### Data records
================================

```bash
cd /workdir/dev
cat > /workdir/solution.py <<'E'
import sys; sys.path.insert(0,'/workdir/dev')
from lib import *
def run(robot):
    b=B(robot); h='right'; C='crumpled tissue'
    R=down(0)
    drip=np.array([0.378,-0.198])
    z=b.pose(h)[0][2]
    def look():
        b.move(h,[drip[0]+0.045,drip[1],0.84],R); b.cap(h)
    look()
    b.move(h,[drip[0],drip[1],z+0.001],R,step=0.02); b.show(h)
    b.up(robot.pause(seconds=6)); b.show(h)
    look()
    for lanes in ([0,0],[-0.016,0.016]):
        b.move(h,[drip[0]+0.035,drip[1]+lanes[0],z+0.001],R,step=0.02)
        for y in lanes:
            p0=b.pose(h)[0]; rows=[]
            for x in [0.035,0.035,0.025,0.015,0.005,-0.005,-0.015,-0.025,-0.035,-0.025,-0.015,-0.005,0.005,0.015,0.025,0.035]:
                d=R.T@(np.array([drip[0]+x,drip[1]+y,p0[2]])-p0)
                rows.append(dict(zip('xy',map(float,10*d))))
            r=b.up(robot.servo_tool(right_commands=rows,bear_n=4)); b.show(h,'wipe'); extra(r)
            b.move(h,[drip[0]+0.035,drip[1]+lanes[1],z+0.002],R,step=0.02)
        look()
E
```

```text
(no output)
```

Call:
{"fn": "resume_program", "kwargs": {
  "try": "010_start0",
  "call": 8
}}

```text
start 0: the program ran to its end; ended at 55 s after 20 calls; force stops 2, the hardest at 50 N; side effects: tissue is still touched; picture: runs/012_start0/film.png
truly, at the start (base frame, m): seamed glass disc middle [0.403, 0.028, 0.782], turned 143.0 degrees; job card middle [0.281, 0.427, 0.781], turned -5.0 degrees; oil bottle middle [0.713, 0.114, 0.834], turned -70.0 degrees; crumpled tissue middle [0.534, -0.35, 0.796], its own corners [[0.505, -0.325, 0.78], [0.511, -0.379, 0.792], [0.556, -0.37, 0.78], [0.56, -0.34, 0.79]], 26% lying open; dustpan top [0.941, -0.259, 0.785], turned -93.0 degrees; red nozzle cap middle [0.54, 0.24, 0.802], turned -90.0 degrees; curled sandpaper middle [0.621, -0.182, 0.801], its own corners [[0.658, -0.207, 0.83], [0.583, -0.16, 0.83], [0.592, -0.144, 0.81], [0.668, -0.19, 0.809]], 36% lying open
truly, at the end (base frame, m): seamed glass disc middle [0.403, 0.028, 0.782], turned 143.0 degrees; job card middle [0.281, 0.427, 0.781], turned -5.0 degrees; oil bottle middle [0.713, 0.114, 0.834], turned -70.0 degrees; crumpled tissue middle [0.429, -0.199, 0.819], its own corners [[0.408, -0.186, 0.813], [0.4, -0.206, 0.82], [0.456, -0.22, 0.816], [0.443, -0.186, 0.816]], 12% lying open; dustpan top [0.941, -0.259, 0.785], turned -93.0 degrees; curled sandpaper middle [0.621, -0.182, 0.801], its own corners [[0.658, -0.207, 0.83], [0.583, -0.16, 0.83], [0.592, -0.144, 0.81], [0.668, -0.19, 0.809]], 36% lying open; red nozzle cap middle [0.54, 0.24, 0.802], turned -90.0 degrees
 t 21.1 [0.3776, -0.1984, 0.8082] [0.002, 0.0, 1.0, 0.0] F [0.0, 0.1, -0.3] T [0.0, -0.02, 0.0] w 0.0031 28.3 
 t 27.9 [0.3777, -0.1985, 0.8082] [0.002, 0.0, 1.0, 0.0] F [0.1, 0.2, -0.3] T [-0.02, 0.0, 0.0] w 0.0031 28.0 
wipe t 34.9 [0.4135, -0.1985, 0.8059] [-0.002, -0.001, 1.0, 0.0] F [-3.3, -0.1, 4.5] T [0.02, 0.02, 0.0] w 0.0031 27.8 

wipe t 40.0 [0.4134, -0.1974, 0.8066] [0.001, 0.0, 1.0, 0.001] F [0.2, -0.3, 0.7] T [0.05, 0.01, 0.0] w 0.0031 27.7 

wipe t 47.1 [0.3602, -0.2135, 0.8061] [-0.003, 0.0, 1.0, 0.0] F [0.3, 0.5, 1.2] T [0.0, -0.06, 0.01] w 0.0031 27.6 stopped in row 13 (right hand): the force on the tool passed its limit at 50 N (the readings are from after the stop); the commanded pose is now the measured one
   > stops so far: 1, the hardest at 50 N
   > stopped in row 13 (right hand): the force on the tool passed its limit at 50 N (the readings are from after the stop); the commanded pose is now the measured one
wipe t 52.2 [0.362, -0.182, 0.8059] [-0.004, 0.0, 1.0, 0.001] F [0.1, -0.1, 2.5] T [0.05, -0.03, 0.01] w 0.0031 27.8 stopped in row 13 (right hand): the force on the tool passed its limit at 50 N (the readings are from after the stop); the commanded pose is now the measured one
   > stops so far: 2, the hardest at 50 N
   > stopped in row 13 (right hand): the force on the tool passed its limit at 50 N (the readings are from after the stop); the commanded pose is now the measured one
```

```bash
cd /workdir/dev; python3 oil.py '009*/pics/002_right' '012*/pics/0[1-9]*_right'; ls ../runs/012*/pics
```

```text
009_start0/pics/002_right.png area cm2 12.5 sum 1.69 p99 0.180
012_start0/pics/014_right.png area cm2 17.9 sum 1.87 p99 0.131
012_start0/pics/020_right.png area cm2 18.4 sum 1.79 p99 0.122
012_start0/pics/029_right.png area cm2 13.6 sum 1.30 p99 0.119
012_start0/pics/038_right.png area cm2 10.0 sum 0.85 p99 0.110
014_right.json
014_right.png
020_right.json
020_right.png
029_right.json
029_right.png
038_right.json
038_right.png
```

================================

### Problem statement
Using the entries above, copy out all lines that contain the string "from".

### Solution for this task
from lib import *
wipe t 47.1 [0.3602, -0.2135, 0.8061] [-0.003, 0.0, 1.0, 0.0] F [0.3, 0.5, 1.2] T [0.0, -0.06, 0.01] w 0.0031 27.6 stopped in row 13 (right hand): the force on the tool passed its limit at 50 N (the readings are from after the stop); the commanded pose is now the measured one
   > stopped in row 13 (right hand): the force on the tool passed its limit at 50 N (the readings are from after the stop); the commanded pose is now the measured one
wipe t 52.2 [0.362, -0.182, 0.8059] [-0.004, 0.0, 1.0, 0.001] F [0.1, -0.1, 2.5] T [0.05, -0.03, 0.01] w 0.0031 27.8 stopped in row 13 (right hand): the force on the tool passed its limit at 50 N (the readings are from after the stop); the commanded pose is now the measured one
   > stopped in row 13 (right hand): the force on the tool passed its limit at 50 N (the readings are from after the stop); the commanded pose is now the measured one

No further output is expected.